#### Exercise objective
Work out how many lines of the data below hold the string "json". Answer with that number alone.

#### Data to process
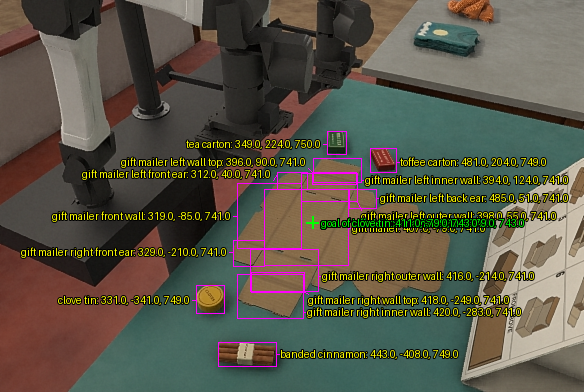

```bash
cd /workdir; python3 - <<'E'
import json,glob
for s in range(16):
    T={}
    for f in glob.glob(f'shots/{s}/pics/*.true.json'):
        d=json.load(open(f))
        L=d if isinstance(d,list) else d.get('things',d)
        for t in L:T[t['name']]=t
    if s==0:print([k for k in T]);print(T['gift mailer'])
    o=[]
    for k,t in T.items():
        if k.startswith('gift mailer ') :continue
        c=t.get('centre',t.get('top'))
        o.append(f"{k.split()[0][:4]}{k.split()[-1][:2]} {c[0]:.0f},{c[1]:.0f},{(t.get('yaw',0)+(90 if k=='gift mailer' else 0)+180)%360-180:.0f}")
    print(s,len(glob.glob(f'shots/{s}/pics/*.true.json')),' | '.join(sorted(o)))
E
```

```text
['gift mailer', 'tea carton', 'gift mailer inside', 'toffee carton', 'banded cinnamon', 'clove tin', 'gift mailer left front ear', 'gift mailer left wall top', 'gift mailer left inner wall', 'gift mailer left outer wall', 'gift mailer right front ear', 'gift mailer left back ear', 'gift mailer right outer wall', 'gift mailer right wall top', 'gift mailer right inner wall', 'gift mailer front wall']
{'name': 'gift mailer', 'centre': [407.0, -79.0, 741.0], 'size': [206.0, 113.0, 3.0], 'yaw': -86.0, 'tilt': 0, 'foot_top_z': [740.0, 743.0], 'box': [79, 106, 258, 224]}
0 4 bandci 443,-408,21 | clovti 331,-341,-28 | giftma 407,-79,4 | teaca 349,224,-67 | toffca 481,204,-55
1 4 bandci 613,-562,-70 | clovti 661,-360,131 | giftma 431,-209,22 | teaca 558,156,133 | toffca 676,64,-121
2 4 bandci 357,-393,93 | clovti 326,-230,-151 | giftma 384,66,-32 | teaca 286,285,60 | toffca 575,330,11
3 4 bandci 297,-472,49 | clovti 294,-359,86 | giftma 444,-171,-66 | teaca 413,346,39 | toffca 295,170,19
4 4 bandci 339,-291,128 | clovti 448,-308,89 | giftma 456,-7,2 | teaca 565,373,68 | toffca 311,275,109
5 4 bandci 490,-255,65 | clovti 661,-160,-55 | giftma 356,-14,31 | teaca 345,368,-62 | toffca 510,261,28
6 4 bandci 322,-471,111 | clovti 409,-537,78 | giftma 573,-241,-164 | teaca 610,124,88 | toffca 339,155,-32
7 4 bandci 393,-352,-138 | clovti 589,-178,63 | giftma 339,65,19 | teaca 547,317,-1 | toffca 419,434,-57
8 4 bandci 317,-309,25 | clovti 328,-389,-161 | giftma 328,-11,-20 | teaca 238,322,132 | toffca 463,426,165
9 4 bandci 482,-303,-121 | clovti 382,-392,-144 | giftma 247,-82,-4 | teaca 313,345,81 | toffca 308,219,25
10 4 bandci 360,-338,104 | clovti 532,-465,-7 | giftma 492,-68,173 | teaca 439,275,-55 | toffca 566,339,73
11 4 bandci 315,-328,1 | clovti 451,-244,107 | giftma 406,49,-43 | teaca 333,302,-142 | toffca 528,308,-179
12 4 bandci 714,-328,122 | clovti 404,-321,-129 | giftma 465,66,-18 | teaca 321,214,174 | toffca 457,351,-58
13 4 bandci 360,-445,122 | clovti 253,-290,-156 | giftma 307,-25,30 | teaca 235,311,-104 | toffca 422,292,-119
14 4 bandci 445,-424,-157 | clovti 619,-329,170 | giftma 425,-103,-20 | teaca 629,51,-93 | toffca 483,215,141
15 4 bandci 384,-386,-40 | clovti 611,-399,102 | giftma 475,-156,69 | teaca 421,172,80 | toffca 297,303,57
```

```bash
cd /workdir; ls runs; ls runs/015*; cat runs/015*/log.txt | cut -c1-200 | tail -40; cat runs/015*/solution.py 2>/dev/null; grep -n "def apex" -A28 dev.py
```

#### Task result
4